How presumptuous. What did he know about Julys in New York? As a matter of fact, they were wet, dreary, unpredictable. All of this, however, was beside the point. Having just arrived, he should want to spend time with his family. They’d have plenty of opportunities to tire of one another.
If there was tension, it was partly attributable to the way Pasha had dealt with his impending visit, which was the way he dealt with all practical matters—avoid until they could be avoided no more, a point decided not by him but by external forces (however hard he tried to ignore these forces, they wouldn’t ignore him). His sister, Marina, had done everything within her power to simplify the process short of chartering a private jet. She’d decided on the dates and sent him the fare for his ticket. They had no money, but Pasha had even less. When he received the envelope with the cash and felt its weight in his palm, it was somehow even less tangible than when he’d been informed it was coming. He put the envelope in the center of the kitchen table and for the next month endured a dread of mealtimes, indulging the preference to eat at his desk.

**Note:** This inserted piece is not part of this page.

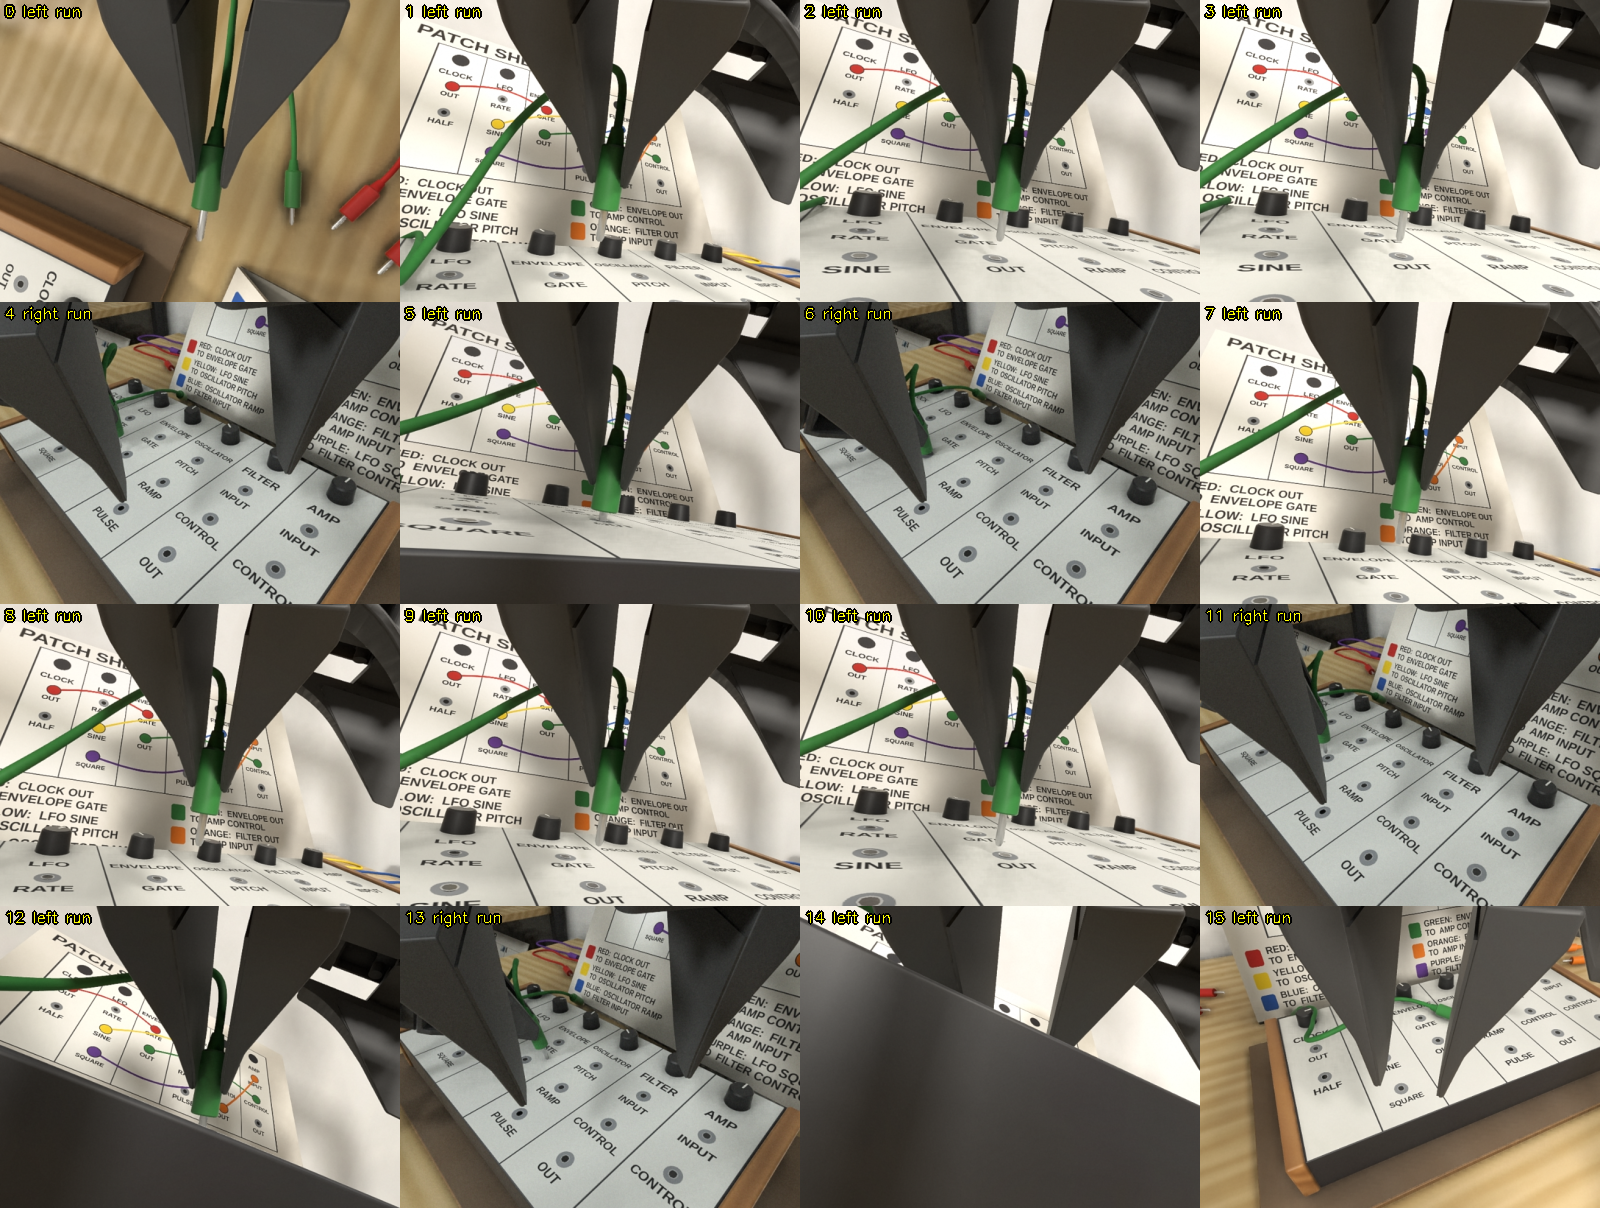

Nothing happened, yet the days passed. He grew pale and perplexed. There wasn’t a more horrifying, cold-sweat-inducing suspicion than that those external forces had finally decided to give up on him. He spoke regularly with his father, Robert, who wouldn’t dare strain relations by mentioning such banalities as a plane ticket. Marina juggled an increasing number of jobs and was always running in and out of the background, passing on hellos. But one day she grabbed the phone. Evidently she’d lost her sense for small talk and banter, the very traits her new land was known to cultivate. What time do we pick you up? she asked. A silence. I’ll tell you tomorrow, replied Pasha. The travel agency ridiculed him. Tickets now cost twice the amount he’d been sent, money he didn’t have. Marina flew into a howling rage that Pasha couldn’t comprehend—really, it was a simple mistake. Then, just as suddenly, the tempest turned off. The abruptness of the switch from stormy to calm only demonstrated how often such a switch had been practiced, how little faith she had in communicating a message to her brother, and how after all these years she’d come to the cynical conclusion, though she wasn’t cynical in the least, that to take offense was fruitless, that nothing could be worked out but only buried and masked.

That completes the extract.